Wiring It All Together as a Session Lifecycle Script

This orchestrator runs after a Claude Code session ends. It reads the raw log, compresses it, and injects the result into CLAUDE.md so the next session starts with full context. You can trigger this manually or wire it into a post-session hook.

from pathlib import Path

def end_of_session_pipeline(project_root: str = "."):
    log_path = Path(project_root) / ".claude/memory/session_log.jsonl"
    if not log_path.exists() or log_path.stat().st_size == 0:
        return

    raw_log = log_path.read_text()
    # Use Claude for deep compression.
    memory = compress_with_claude(raw_log)
    inject_memory(memory, project_root)

    # Rotate the log so the next session starts fresh.
    archive = log_path.with_suffix(f".{int(log_path.stat().st_mtime)}.jsonl")
    log_path.rename(archive)
    print(f"Memory injected. Log archived to {archive}")

if __name__ == "__main__":
    end_of_session_pipeline()

Gotchas and Production Pitfalls

CLAUDE.md size limits matter. Claude Code reads the entire file into context. If your memory section grows past roughly 4,000 tokens, you're burning context window on history instead of the current task. Set a hard cap on the memory block size and compress aggressively. A good rule: keep the memory section under 2,000 words.

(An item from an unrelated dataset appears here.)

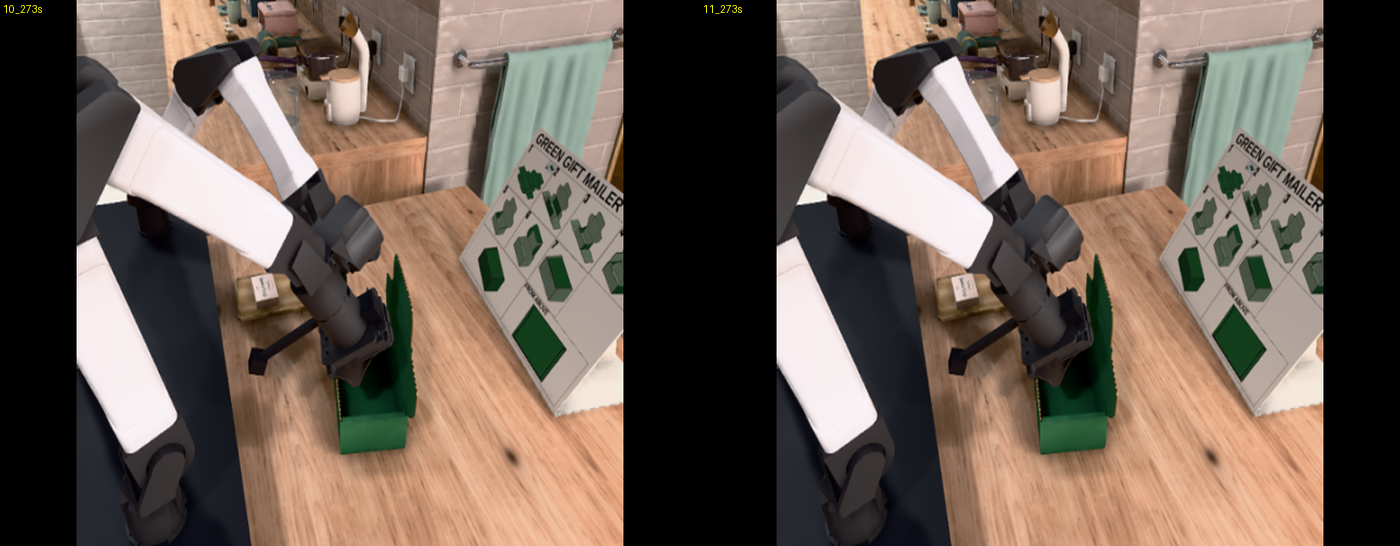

Hook scripts must exit quickly. Claude Code waits for hook processes to complete before continuing. If your capture script makes network calls or runs expensive compression inline, every tool call feels sluggish. The capture hook should be a fast append-to-file operation. Run compression as a separate post-session step, not inside the hook.

Don't store secrets in memory. Your session logs contain file contents, environment variable references, and potentially API keys that appeared in tool outputs. Scrub sensitive patterns before persisting. A regex pass for common key formats (sk-, ghp_, AKIA) catches most leaks.

Heuristic versus LLM compression is a real tradeoff. The heuristic approach (counting files, listing decisions) is free and instant but loses nuance. LLM compression captures reasoning and intent but costs a small API call and adds about 10 seconds of latency at session end. For solo development, heuristic compression works fine. For team setups where multiple people resume each other's sessions, LLM compression pays for itself immediately because it captures why decisions were made, not what happened.

The "skills" pattern. Karpathy's approach takes this further: instead of injecting raw session memory, you extract reusable skills (parameterized instructions like "when modifying the auth module, always run the integration tests in tests/auth/ first") and persist those as permanent CLAUDE.md entries. Over time, the agent accumulates project-specific expertise that survives across sessions and across developers. You implement this by adding a second compression pass that filters for generalizable patterns versus session-specific state.